Complete classification of purely magnetic, nonrotating, nonaccelerating perfect fluids

Recently the class of purely magnetic nonrotating dust spacetimes has been shown to be empty [ L. Wylleman Classical Quantum Gravity 23 2727 (2006)]. It turns out that purely magnetic rotating dust models are subject to severe integrability conditions as well. One of the consequences of the present paper is that also rotating dust cannot be purely magnetic when it is of Petrov type D or when it has a vanishing spatial gradient of the energy density. For purely magnetic and nonrotating perfect fluids on the other hand, which have been fully classified earlier for Petrov type D [ C. Lozanovski Classical Quantum Gravity 19 6377 (2002)], the fluid is shown to be nonaccelerating if and only if the spatial density gradient vanishes.
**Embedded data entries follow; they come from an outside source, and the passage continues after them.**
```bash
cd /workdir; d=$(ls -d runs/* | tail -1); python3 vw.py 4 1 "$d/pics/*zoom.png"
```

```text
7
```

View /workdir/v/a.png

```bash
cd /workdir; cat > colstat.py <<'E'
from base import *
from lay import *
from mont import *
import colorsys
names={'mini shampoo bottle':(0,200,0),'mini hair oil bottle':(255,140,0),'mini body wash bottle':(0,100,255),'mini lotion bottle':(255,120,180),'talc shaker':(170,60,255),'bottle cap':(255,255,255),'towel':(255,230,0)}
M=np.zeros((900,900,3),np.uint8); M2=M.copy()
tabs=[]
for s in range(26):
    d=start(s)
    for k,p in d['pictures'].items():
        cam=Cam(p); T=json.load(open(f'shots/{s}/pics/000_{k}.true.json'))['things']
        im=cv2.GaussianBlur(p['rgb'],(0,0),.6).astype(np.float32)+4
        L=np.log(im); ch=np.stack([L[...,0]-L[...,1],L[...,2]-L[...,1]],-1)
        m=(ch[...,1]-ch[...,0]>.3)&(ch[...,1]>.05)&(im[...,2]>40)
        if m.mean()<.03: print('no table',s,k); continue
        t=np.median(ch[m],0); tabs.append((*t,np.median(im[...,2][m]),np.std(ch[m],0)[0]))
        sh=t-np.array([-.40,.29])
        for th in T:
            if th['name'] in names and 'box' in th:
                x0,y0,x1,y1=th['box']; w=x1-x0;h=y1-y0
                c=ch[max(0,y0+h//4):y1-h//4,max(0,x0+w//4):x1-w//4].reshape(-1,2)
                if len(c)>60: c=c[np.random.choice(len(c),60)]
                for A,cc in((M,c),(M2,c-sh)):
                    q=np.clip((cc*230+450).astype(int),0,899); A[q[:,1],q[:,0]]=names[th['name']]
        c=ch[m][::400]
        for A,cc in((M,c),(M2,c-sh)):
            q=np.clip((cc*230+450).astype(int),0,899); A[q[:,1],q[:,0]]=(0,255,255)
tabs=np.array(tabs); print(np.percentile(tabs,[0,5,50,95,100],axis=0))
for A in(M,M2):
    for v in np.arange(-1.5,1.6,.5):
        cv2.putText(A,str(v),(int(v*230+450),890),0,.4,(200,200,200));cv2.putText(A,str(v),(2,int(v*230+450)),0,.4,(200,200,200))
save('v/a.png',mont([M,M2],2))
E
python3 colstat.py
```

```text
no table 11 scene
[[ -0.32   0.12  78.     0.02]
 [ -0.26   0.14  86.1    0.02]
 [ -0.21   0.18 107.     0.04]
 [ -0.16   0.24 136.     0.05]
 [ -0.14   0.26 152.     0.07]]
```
Under these conditions, a new and algebraically general solution is found, which is unique up to a constant rescaling, which is spatially homogeneous of Bianchi type VI₀, has degenerate shear, and is of Petrov type I(M^∞) in the extended Arianrhod-McIntosh classification. The metric and the equation of state are explicitly constructed and properties of the model are briefly discussed. We finally situate it within the class of normal geodesic flows with degenerate shear tensor.